According to observers, one vulnerable sector is museum shops and other retail outfits attached to cultural institutions, where books still account for 25% to 35% of sales. The best defense for them — and other small retailers in general — is to move further into merchandise that can’t be found elsewhere. “They have to become a lot more aggressive in terms of carrying things that Walmart and Amazon do not,” notes Joan Doyle, principal of doyle + associates, which works with specialty and cultural retail clients. “They have to become places of the unique and the unusual, and that has to be constant. When someone can’t comparison shop, then Amazon becomes a moot option.” Lodish agrees: “There is a whole slew of retailers who have differentiated products that aren’t even being touched,” in the inventory offered by the major players.

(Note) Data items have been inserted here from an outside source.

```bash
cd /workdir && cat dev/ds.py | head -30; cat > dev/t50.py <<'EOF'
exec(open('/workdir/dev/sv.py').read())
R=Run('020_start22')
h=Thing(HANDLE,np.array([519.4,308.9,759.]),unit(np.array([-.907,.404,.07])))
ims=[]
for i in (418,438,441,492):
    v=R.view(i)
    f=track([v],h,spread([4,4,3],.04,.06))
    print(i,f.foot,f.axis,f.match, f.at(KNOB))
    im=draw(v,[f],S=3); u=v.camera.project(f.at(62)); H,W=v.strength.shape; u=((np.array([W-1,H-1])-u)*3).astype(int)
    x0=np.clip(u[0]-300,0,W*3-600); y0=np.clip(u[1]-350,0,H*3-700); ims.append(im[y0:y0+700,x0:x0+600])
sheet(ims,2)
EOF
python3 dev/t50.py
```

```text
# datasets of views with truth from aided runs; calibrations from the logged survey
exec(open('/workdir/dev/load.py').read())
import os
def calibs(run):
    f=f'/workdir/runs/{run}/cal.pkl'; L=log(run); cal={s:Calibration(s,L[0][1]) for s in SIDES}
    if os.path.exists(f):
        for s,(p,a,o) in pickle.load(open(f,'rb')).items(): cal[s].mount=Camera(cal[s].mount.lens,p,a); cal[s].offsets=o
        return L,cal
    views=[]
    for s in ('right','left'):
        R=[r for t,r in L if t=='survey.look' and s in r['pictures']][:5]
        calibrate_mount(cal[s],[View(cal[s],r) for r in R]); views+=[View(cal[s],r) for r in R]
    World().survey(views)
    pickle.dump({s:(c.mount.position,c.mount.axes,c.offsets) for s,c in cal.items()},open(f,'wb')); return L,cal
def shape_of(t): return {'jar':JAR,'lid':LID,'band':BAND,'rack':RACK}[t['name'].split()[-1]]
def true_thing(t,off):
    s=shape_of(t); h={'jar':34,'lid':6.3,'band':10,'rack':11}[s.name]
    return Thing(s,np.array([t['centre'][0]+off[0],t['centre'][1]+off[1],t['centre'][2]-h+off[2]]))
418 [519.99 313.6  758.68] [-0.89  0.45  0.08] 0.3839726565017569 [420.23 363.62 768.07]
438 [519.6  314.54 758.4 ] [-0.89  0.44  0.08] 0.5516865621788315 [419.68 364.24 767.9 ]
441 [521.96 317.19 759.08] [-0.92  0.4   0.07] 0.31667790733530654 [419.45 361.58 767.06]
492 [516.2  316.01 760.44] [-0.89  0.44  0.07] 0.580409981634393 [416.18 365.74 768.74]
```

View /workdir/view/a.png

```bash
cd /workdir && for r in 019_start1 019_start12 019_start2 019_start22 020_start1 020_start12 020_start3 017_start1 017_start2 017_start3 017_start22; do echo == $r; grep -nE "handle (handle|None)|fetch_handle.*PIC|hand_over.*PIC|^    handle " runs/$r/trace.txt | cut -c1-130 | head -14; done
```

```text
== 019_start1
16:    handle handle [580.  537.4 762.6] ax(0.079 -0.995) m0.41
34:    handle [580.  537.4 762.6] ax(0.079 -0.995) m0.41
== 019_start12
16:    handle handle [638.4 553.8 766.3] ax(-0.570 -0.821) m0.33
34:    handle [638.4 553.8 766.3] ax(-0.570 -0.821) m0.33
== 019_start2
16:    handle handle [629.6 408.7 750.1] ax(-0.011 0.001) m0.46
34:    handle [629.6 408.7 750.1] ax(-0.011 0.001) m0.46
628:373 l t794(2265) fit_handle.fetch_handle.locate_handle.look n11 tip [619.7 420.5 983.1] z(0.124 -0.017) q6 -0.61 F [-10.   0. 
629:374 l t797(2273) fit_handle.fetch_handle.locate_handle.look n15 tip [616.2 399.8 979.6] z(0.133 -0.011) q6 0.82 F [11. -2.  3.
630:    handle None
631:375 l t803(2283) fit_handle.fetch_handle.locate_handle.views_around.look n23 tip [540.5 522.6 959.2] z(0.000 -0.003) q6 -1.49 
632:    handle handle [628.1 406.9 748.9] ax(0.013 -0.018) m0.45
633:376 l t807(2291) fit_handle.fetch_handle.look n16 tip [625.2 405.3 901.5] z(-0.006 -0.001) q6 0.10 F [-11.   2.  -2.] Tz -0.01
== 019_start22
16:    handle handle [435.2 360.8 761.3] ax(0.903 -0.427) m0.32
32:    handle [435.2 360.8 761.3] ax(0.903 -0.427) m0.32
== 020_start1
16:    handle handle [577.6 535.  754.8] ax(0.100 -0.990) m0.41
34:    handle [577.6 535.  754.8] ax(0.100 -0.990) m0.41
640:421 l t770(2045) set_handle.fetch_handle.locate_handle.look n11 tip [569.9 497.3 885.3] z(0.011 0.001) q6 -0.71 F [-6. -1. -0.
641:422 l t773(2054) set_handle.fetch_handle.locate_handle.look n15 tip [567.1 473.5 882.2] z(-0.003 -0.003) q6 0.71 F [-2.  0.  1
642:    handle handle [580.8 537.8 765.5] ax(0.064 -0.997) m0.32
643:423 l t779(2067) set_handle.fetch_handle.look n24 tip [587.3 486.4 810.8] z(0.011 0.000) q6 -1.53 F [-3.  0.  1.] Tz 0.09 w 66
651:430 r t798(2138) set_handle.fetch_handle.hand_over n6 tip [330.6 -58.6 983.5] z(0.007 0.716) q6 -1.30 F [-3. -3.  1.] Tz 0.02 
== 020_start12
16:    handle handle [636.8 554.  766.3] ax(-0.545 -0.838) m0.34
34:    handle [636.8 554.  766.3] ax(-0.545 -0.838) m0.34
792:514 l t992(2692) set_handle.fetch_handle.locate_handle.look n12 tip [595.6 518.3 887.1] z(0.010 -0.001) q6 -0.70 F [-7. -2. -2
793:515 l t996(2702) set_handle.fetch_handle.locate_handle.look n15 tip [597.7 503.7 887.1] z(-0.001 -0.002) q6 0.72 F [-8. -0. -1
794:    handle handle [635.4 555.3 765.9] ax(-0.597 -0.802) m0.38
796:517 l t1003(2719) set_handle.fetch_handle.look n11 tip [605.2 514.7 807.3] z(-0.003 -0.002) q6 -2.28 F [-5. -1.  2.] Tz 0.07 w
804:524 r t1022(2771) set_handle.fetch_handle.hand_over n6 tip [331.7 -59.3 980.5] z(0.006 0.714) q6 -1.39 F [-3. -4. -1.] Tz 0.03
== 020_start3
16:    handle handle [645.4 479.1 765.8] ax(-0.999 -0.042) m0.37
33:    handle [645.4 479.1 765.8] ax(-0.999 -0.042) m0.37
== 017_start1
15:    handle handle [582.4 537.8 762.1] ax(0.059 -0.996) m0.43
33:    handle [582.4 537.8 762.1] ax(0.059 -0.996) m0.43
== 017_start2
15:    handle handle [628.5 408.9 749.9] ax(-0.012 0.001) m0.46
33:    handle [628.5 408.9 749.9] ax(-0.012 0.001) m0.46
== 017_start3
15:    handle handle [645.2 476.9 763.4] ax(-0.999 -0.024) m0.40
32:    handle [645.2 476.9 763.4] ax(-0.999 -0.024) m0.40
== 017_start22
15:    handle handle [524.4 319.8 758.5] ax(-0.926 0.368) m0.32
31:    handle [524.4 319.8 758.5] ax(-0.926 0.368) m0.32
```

Another strategy for smaller retailers: If you can’t beat ‘em, join ‘em. EBay can supply the networks for businesses that can’t compete now, suggests Kahn. “If they can partner, then they can compete.”

‘Get Big Fast’

Those who do cross swords with Amazon and founder Jeff Bezos, though, do so at their own peril — including, perhaps, Walmart. “Walmart would be stupid to try to go head-to-head too much with Bezos,” states Hoch. The problem, he notes, is that Amazon is out to increase market share and willing to forego profits to accomplish that. When this might change and what the end game is are not clear, says Hoch, who adds: “They’ve been doing this forever. I met a strategy person there in 1998 and asked her, ‘What is the business plan?’ She said GBF — Get Big Fast. And they are still following that strategy. For a while there it looked like they were going to make a little bit of money. Then they decided not to. It’s kind of weird — Jeff Bezos can just decide whether or not to make money.”

“They have to become places of the unique and the unusual, and that has to be constant. When someone can’t comparison shop, then Amazon becomes a moot option.” –Joan Doyle

Both Amazon and Walmart are “willing to lose money in certain categories, and it’s got to be difficult for anyone in those categories,” says Wharton marketing professor David Bell, who points out that the two giants have been moving into the same space for some time — including one well-documented skirmish. In his book, The Everything Store: Jeff Bezos and the Age of Amazon, Brad Stone tells the story of how Amazon and Walmart both wooed Quidsi, the start-up behind Diapers.com. Amazon won, though not until Bezos engaged in some rather ruthless tactics. (The book, by the way, lists on Amazon.com for $17.47, a 38% discount off the publisher list price.)

But Nemer cautions against underestimating Walmart, which now has five million items for sale on its website (including Stone’s book on Bezos for $16.80, a 40% discount below cover price). “The competition between Amazon and Walmart is still not really appreciated by a lot of people,” he says. “Most folks think Amazon has a huge lead, and are not aware [that] Walmart plans to continue expanding in this area. If you ask most people how many employees Walmart has in online, they will say a number in the tens or maybe hundreds. It’s in the thousands. They are making great progress — they already have.”

To Nemer, the biggest thing that Walmart lacks is a loyalty program like Prime. “Amazon’s strength is Prime. It drives your frequency on Amazon. So the trick for Walmart is to do a loyalty program, and I think they are working on it. This is the one thing that could change the shape of the curve.”

For the entire sector, Stephens describes what is playing out now as nothing short of epochal. “We are coming off this 50- to 60-year period where if your business had a relatively good product and a decent location, good prices and not a bad marketing program, you could make money,” he notes. “You controlled the path of purchase, and the customer didn’t have an alternative. Clearly we are not in that world anymore. Customers have a wealth of options in their pocket. And I think we are going to continue to see fallout…. With every move of Walmart or Amazon going into a different category, you are going to continue to see damage.”